Our relationship with the region that supplies much of the world’s oil became much more complicated when U.S. fighter jets and cruise missiles struck Libya. This is not the first time American forces have attacked that African country. Just shy of a month, 25 years ago, we bombed a number of sites in Libya, including the presidential palace of Col. Moammar Gadhafi, who, by the way, has been in power since President Richard Nixon.
At the time of the attack he was known to be one of the top supporters of terrorism in the world, but as of late, Gadhafi, has taken a back seat and renounced terrorism, admitting his country’s role in the Dec. 1988 downing of Pan Am flight 103 that killed 243 passengers, 16 crew members and 11 people on the ground in Lockerbie, Scotland. He also gave up his nuclear ambitions.
But Gadhafi couldn’t avoid the wave of freedom that started in Tunisia as his countrymen rebelled, too. His response to the rebels was harsh, and just when almost all of the gains made by the rebels were about to collapse, in rides the calvary made up of France, Britain and the United States.
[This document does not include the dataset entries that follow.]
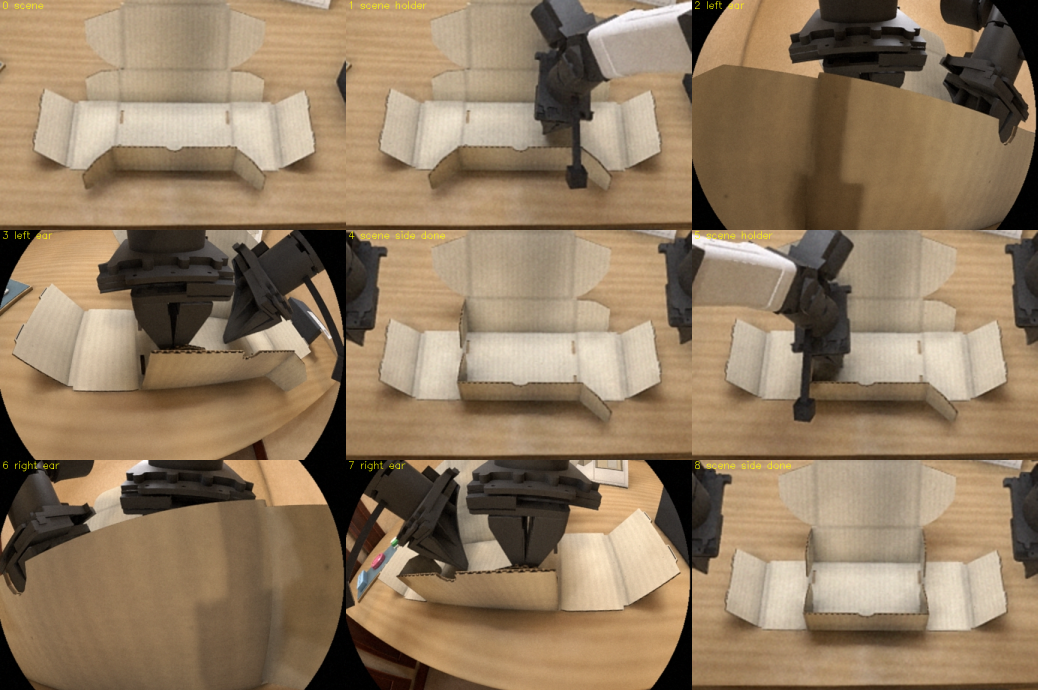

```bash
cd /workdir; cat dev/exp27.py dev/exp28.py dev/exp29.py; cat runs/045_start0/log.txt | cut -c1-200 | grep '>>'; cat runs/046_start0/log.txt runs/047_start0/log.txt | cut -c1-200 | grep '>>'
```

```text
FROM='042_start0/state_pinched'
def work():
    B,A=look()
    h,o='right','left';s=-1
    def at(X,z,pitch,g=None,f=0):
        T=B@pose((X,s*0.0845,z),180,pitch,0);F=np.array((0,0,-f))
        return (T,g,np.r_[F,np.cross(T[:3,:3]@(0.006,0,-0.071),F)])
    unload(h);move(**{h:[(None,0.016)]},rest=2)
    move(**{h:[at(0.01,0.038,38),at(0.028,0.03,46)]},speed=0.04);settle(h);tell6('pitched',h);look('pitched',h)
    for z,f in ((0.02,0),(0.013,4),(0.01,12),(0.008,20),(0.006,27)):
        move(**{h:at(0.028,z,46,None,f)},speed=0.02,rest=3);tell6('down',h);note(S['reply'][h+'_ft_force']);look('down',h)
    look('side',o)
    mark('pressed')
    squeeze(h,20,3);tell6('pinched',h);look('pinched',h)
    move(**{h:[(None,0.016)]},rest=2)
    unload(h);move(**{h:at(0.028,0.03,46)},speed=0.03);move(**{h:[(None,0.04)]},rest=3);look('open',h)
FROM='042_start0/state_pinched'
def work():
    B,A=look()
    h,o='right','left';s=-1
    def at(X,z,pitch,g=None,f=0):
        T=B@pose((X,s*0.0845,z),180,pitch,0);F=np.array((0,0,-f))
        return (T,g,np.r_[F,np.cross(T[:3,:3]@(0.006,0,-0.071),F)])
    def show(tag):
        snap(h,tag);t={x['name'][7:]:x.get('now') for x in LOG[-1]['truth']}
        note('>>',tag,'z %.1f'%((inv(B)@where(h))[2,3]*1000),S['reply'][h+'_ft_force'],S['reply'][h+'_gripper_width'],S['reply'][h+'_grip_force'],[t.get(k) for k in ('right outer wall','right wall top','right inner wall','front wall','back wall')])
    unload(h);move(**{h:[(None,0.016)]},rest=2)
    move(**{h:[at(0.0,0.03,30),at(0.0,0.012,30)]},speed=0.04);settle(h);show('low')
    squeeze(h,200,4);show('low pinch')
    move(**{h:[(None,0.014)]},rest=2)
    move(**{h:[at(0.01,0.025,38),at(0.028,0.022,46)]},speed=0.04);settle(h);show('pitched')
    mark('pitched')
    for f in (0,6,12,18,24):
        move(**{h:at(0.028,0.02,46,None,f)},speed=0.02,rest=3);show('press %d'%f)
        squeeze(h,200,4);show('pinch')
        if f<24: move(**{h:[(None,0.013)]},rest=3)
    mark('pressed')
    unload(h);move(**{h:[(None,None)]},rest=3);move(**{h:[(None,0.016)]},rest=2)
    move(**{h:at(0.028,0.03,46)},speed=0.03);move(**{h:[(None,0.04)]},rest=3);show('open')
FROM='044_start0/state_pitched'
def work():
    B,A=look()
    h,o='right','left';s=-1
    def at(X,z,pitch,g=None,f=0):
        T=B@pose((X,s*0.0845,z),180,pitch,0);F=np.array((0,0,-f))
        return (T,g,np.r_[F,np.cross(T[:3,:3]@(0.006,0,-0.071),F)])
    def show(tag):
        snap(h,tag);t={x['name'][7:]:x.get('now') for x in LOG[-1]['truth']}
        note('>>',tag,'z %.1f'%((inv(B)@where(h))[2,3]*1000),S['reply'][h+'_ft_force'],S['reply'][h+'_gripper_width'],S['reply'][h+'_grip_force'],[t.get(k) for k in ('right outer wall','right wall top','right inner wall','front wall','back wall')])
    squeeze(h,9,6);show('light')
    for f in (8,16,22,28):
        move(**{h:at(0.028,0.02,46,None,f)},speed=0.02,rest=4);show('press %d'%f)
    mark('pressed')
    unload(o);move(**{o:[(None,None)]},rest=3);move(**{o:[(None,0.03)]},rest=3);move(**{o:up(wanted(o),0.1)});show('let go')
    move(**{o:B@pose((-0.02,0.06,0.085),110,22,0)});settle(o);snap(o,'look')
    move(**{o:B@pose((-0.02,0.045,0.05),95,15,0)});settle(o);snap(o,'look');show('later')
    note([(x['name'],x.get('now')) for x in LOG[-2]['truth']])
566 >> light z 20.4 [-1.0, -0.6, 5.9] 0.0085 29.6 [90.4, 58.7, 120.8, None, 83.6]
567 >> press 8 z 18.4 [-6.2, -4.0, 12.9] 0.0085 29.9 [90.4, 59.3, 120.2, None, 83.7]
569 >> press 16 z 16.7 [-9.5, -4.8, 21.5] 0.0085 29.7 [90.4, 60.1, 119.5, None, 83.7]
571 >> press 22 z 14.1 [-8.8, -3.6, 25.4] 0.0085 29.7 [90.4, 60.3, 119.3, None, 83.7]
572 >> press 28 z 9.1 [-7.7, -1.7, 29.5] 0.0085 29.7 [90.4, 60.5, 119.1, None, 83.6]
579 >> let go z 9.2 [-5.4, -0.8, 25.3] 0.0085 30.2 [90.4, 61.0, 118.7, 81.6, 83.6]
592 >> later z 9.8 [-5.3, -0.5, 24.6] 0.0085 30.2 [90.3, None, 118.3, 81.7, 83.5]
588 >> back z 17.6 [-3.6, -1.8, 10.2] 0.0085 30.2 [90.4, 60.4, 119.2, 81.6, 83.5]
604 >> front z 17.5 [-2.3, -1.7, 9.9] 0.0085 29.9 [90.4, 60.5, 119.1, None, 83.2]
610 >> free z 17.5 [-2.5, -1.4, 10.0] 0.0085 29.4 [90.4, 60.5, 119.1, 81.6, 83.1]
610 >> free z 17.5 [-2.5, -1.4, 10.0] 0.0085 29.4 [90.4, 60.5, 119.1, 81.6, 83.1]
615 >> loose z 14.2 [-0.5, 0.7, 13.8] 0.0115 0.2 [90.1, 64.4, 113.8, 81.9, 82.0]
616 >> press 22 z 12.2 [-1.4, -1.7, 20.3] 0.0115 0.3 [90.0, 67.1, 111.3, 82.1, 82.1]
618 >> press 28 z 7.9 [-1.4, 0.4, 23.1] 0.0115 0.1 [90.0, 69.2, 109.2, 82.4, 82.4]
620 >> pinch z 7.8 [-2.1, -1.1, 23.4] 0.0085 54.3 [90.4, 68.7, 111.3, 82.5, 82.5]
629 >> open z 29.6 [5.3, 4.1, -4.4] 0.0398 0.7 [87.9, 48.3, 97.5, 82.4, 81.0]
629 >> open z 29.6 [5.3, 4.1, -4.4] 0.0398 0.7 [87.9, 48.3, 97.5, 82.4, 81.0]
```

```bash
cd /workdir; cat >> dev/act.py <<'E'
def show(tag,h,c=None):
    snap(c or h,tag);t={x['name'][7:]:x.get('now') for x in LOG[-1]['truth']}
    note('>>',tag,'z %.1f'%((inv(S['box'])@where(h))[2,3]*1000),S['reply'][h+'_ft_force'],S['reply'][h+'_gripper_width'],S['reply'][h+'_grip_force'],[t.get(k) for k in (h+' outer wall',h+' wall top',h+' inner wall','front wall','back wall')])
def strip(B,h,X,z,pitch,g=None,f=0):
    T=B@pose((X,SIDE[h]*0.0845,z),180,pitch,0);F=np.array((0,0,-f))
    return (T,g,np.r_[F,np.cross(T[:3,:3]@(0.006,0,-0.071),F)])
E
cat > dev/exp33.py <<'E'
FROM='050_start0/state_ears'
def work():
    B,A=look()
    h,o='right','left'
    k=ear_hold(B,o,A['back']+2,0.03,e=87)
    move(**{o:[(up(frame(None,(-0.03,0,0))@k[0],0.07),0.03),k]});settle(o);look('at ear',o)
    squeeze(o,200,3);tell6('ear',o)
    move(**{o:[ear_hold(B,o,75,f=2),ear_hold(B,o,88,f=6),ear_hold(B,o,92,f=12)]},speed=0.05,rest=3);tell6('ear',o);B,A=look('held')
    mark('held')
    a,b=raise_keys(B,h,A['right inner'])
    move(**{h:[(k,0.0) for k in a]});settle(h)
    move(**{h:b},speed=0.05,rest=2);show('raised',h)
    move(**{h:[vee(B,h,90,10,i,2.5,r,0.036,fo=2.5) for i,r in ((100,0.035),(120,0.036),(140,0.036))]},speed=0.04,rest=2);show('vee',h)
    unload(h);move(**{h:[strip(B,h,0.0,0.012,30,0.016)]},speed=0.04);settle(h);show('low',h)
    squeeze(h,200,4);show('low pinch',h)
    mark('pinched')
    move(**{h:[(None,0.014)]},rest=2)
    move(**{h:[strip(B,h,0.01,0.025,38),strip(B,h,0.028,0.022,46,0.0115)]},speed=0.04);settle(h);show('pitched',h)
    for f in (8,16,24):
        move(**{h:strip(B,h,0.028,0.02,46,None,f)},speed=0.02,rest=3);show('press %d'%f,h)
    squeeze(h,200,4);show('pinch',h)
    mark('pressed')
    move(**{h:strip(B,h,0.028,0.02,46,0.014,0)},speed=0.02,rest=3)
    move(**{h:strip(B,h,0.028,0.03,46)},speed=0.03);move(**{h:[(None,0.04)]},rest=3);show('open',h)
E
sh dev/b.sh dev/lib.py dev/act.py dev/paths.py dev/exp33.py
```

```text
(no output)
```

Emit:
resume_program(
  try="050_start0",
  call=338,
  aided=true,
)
We arrived, as British Prime Minister David Cameron said, in a “nick of time.”
There are several questions that we will have to answer sooner rather than later. There is no speculation that NATO forces are superior and can win the air war, but there is much more at stake. The UN resolution doesn’t give NATO authority to kill Gadhafi or to actively seek to destroy his regime. Our mission is simply to protect the citizens of Gadhafi’s country from him.